Ten Things About “The Smashed Man of Dread End”


I’ve a new book out, and the only marketing tactic I know to sell words is to write more words. The Smashed Man of Dread End is about a neighborhood haunted by a flat, horrifying monster that oozes from the cracks in the basements of every kid on Totter Court, a monster with a terrifying cosmic significance, a monster that the adults in the neighborhood are helpless against. Want to know more? Here are ten (non-spoiler) things about the book. It’s like a self-interview without any banal set-up questions.

1. An Entire Haunted Neighborhood
The book began as a single image in my head, of a kid sitting at the top of a set of basement stairs, legs on the first step like they’re dangling in water, with that imaginary “water” line dividing the known from the unknown world. Above the water line is safety, below are sharks. After I had that, I figured this imaginary water line extended across the neighborhood to create a haunted neighborhood. Then I had to figure out how to get a monster in those basements without resorting to a cliché portal.

2. A Tupperware Story
The entire book takes place in a single neighborhood. It’s what I call a Tupperware Story (stories contained in single, small spaces for maximum freshness). I love Tupperware Stories. Twelve Nights at Rotter House took place entirely in a single house, for instance. And since I love the The ’Burbs, I’ve always wanted to write a neighborhood Tupperware Story.

3. Welcome to My House
The neighborhood in the book is based on the neighborhood that I live in, with its cul-de-sac, ravine, forest, and suspicious blank spot at the tip. Noe’s dungeon-like basement, though, is based on the basement in my previous house, a basement I’ve written about on the blog a few times. Like how scary it was. Especially when you watch a horror movie there. Or play with a Ouija board inside a pentagram you scratched into the dirt floor with a plastic axe.

4. Making a Monster
The monster started from a thought exercise that I’ve really have been doing all my life of what new kind of monster would be welcomed at Bobby Pickett’s Monster Mash. What could be an addition to the classic monsters? It had to be new, with no obvious derivatives. For instance, it couldn’t be any kind of beast-man or twist on the undead. It had to be worth its own Abbot and Costello Meet movie. I think I did it, but you’ll have to tell me.
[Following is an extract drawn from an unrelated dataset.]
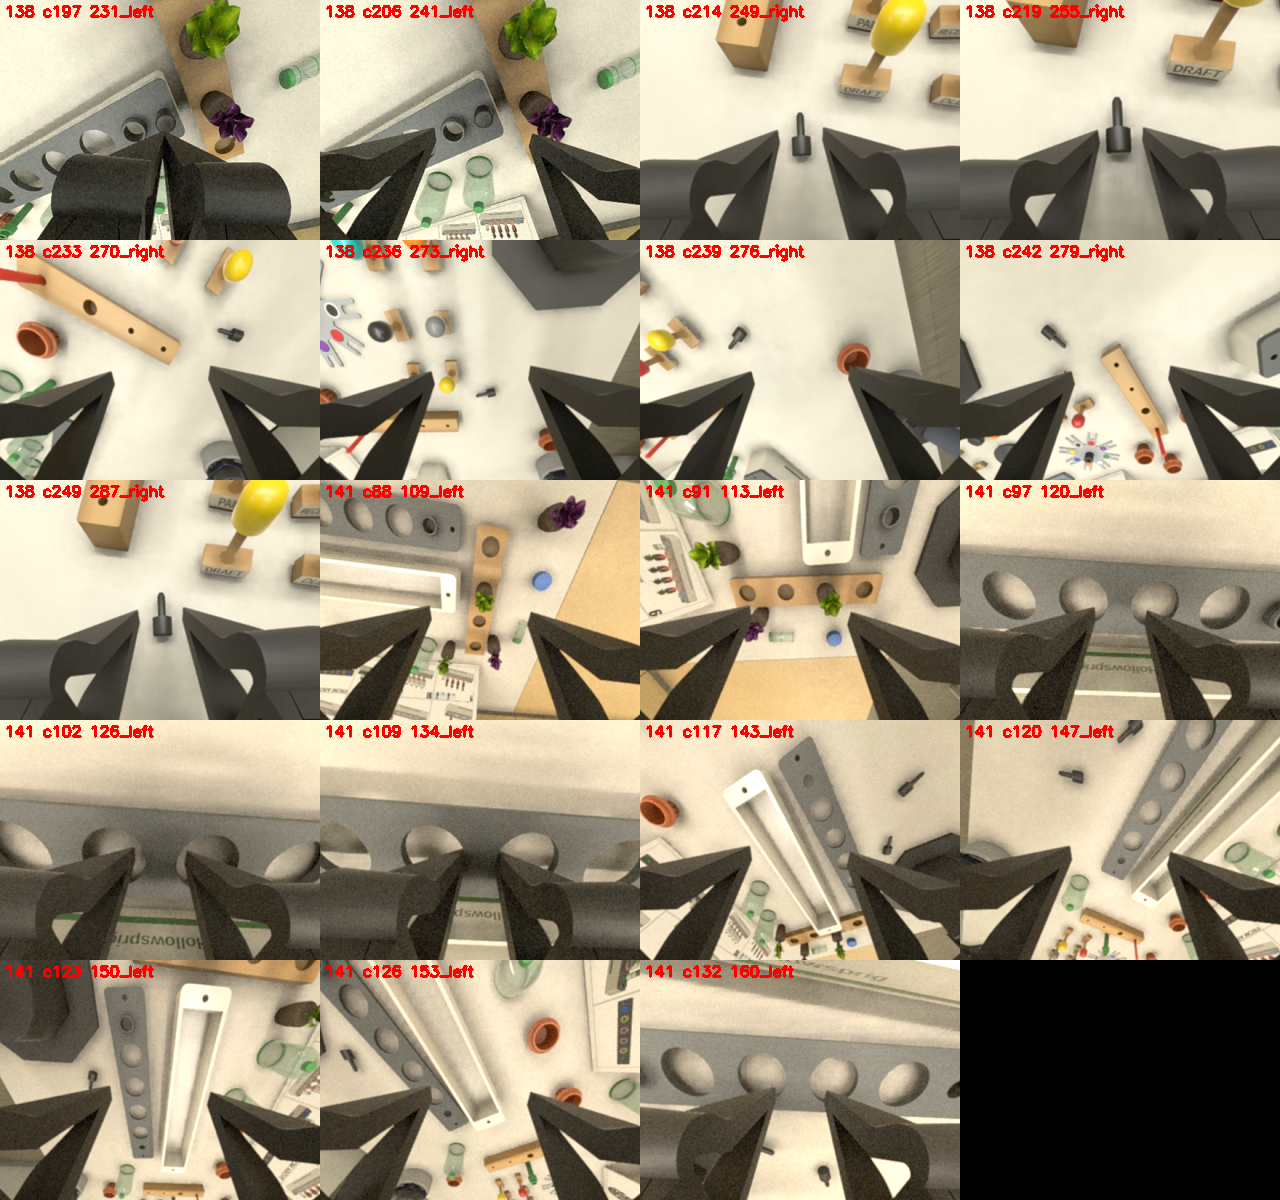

5. Science Fiction Double Feature

Sounds weird to say that a neighborhood-constrained horror story is also science fiction, but I wanted something cosmic because I needed to rationalize the world somewhat and because many of the classic monsters had that same thin science fiction veneer: The Invisible Man, the Creature from the Black Lagoon, Frankenstein, the Blob.

6. Dragging My Kids Into It
The sisters Noelle (Noe) and Lenore (Len) bear the middle names of my two oldest daughters. I told them that I did it in honor of them, but really I wanted to have a pair of sisters nicknamed Noe and Nor in the book. Unfortunately, my editors and friends who read early versions of the manuscript found the names a little confusing in practice, so I ditched the idea for Noe and Len.

7. What Comes Next Will Truly Horrify You
The Smashed Man of Dread End was part of a two-book deal with HarperCollins. The second book in the deal is not a sequel, but a standalone middle-grade horror novel called The Black Slide. It’ll come out next year, but look for a cover reveal next month (it’s my favorite cover of any book of mine).

8. Sequelitis
Even though my next kids horror novel is not a sequel, I do have a complete story in my head for a sequel to The Smashed Man of Dread End. It would be called The Thing from the Stuck Place, and I’d only be able to do it if The Smashed Man does really well.

9. Under Cover
There’s an easter egg on the book jacket. Let me know if you find it.

10. Another Flat Monster
I was about a quarter of the way through writing the book (under the title The Flat Man of Dread End) when I discovered that my monster had an antecedent. In 1988, British children’s author Rose Impey put out a short picture book called The Flat Man, in which a flat monster slides into a kids room under the window sill, and is then quickly balled up and thrown out the window by the kid. It has some terrifying imagery in it despite her softening it for a younger audience. I immediately changed the name of my monster to the Smashed Man. Turns out, the name change unlocked a lot of the story for me. And then I named a special character after Impey.